Drum carding is much like hand carding on a much larger scale -- it organizes the wool into a semi-regular alignment, while knocking out much of the remaining dirt and dust. Drum carders produce large batts of reasonably well organized wool fibers, which can be easily ripped into strips of roving for spinning.
A drum carder has two different-sized drums, covered in carding cloth with the same bent tines seen on the hand cards, sitting on a frame just slightly apart from each other, so that the tines of the drums barely miss each other as they turn. The drums are connected by a drive band, fitted in a figure-eight manner so that the drums turn in opposite directions, producing the same carding effect as we saw with the hand cards, only on a much larger scale. The wool is fed in slowly under the smaller drum, and the larger drum catches all of the longer fibers, leaving the shorter fibers and second cuts on the small drum. Again, quite a lot of dirt and dust will be knocked out during the carding -- you may want to put something under the carder to catch all the dirt. Tweezers are very useful for plucking out the worst offenders that don't want to come out otherwise.
To remove the wool from the carder. you need to use a doffing rod of some sort. Run that along the seam of the carding cloth, gently lifting the wool up every inch or two, and gradually peeling it back off the tines of the drum. Pull it off the drum and either lay it flat, to be split into roving strips or roll it into a large rolag to be spun from as is. One batt is generally the equivalent of seven or eight hand card rolags for spinning.
Conclusion
Ultimately, what modern tools you use, as you process your wool for spinning, are your choice. We no longer have family members who can be dedicated to the processing of fibers, the spinning of thread, or the weaving of cloth, as were available back in medieval times. We need to use the modern tools, sometimes, to compensate for this. Just be sure you know how it was done in period, and explain how the changes you have made impact the product you produce. And have fun while you are working to create new thread with your hands.
Further Resources
Amos, Alden, (2001), The Alden Amos Big Book of Handspinning, Loveland, CO: Interweave Press, 495 pp. ISBN: 1-883010-88-8, OCLC: 45873594. A fairly thorough and totally opinionated view of handspinning and how it should be done -- he has his opinions and is not afraid to share them. Fortunately, he also has a lot of experience to back them up, both as a spinner and as a woodworker building wheels. A great browse, and worth the effort to hunt down.

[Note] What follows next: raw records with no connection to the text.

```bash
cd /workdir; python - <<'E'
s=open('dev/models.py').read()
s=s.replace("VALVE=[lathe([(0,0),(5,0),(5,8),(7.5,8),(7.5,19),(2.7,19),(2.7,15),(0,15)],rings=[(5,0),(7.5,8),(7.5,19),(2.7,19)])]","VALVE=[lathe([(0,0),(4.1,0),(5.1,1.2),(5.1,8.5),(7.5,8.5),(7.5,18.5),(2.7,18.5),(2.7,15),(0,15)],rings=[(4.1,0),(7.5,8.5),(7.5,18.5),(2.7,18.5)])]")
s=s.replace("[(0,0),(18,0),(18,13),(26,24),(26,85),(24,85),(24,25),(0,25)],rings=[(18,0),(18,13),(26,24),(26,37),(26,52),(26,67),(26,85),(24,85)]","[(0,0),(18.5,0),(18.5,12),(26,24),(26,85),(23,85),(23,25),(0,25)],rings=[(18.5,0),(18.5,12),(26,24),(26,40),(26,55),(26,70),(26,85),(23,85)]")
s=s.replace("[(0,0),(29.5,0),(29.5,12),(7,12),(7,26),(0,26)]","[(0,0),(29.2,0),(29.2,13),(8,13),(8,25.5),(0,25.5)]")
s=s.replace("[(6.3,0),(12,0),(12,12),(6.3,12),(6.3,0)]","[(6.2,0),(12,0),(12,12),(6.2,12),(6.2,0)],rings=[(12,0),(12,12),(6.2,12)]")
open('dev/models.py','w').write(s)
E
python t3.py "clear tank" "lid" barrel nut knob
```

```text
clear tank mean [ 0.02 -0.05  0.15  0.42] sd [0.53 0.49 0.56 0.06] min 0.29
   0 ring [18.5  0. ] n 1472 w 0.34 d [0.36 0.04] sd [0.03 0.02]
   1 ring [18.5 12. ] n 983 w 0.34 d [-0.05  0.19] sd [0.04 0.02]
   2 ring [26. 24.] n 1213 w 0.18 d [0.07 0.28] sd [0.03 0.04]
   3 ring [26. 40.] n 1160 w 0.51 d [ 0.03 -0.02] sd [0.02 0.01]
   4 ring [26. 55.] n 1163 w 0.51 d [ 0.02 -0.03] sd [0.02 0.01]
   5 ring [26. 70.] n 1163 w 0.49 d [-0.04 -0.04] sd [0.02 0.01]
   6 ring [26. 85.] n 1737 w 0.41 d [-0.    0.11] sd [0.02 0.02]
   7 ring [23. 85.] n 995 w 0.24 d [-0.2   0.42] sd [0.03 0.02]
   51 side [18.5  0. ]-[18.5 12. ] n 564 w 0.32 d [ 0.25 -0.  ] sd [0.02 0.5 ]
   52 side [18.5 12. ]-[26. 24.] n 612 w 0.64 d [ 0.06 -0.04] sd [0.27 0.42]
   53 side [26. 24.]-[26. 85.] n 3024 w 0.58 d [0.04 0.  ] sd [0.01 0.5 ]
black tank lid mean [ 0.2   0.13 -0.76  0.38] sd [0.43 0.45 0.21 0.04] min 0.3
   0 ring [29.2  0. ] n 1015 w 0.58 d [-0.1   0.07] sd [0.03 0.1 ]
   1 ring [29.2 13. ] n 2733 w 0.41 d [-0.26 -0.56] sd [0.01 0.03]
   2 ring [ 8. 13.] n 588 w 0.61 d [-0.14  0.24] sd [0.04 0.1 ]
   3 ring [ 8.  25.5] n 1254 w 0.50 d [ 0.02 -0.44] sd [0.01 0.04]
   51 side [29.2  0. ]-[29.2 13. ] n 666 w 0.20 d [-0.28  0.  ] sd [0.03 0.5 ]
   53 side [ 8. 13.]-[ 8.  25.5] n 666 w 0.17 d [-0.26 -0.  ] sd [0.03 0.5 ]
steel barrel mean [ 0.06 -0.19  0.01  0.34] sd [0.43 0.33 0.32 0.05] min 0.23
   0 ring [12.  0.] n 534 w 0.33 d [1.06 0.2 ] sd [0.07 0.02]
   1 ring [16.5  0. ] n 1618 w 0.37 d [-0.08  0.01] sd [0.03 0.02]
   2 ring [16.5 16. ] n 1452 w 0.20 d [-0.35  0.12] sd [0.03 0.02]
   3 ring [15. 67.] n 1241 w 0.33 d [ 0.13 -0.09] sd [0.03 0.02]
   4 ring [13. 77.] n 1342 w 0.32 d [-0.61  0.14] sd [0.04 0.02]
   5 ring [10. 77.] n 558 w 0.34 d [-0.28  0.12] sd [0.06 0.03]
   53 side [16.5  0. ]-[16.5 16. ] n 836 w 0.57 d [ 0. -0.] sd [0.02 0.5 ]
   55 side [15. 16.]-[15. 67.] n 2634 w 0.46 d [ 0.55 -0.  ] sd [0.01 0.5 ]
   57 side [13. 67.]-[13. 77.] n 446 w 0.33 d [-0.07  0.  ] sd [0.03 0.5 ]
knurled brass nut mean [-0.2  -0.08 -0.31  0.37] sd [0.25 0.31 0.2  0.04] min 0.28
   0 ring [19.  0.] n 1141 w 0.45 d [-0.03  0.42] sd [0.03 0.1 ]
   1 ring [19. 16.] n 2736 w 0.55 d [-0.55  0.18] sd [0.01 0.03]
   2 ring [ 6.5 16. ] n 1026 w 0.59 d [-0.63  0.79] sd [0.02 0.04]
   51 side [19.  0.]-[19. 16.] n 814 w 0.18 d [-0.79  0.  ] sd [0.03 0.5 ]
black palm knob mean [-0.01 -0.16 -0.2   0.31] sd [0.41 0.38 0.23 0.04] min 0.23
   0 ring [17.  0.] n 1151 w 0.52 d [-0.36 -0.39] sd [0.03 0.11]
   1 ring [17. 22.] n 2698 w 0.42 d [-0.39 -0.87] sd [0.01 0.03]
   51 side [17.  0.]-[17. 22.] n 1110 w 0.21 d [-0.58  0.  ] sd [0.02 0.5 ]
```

Markham, Gervase, (1986), The English Housewife: Containing the inward and outward virtues which ought to be in a complete woman; as her skill in physic, cookery, banquetting-stuffe, distillation, perfumes, wool, hemp, flax, dairies, brewing, baking, and all other things belonging to a household, edited by Michael R. Best, Kingston: McGill-Queen’s University Press, lviii+321 pp. ISBN: 0-7735-0582-2, OCLC: 17550420. One of the many books on housewifery to come down to us, this work gives us a good feel for how typical chores were handled in Period times.
Teal, Peter, (1976), Hand Woolcombing and Spinning, Poole: Blandford Press, 184 pp. ISBN: 071370814X, OCLC: 3224228. More information about hand combing than you ever thought you would want, but a valuable resource if you want to do it properly.